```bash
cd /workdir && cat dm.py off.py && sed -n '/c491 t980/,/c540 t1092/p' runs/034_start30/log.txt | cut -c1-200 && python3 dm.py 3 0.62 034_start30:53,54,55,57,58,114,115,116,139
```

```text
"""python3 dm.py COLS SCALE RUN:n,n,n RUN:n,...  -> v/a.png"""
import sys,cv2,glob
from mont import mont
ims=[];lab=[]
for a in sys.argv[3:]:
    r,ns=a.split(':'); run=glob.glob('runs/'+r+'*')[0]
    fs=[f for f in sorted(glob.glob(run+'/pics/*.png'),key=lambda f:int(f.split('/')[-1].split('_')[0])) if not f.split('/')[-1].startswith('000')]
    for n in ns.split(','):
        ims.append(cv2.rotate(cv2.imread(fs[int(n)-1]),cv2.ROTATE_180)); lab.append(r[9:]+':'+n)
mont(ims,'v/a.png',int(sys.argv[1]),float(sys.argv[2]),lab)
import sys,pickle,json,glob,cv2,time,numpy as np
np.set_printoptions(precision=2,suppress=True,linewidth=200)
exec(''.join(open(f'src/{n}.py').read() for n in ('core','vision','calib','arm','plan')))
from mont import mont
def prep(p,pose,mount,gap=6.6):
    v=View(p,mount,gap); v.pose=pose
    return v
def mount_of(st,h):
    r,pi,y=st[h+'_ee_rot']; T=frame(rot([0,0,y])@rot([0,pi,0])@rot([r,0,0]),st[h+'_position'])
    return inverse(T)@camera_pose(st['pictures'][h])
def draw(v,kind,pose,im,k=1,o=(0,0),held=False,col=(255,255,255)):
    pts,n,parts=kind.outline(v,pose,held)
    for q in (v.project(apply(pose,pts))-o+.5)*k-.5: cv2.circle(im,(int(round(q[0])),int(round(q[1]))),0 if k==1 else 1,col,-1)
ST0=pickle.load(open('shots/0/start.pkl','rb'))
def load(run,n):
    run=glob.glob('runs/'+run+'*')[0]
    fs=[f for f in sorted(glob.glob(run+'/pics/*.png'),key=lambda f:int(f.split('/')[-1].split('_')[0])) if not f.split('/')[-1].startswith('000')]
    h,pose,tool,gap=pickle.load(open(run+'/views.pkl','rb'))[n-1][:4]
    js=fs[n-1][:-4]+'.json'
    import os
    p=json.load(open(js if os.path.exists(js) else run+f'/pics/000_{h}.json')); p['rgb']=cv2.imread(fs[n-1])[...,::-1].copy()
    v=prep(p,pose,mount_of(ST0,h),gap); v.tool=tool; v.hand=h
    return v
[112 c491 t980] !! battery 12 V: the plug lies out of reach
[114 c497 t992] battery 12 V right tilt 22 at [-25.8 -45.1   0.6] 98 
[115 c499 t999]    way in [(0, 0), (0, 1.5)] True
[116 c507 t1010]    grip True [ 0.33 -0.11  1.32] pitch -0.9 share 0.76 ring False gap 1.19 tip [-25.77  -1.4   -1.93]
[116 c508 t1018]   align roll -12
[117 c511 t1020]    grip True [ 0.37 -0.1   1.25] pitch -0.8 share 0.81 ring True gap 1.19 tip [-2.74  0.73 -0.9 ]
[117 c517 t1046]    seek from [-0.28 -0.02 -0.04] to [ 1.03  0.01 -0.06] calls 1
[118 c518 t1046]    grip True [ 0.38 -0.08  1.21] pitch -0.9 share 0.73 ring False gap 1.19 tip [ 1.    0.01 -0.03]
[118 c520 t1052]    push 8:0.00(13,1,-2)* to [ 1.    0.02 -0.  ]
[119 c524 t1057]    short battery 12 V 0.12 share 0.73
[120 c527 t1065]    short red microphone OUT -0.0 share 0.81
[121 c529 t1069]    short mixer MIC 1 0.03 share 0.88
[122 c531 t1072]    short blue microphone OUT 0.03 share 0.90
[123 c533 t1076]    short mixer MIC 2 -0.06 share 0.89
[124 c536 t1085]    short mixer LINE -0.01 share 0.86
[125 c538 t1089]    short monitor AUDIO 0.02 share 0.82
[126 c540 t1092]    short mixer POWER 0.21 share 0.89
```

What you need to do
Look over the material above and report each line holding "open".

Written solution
exec(''.join(open(f'src/{n}.py').read() for n in ('core','vision','calib','arm','plan')))
ST0=pickle.load(open('shots/0/start.pkl','rb'))
    h,pose,tool,gap=pickle.load(open(run+'/views.pkl','rb'))[n-1][:4]
    p=json.load(open(js if os.path.exists(js) else run+f'/pics/000_{h}.json')); p['rgb']=cv2.imread(fs[n-1])[...,::-1].copy()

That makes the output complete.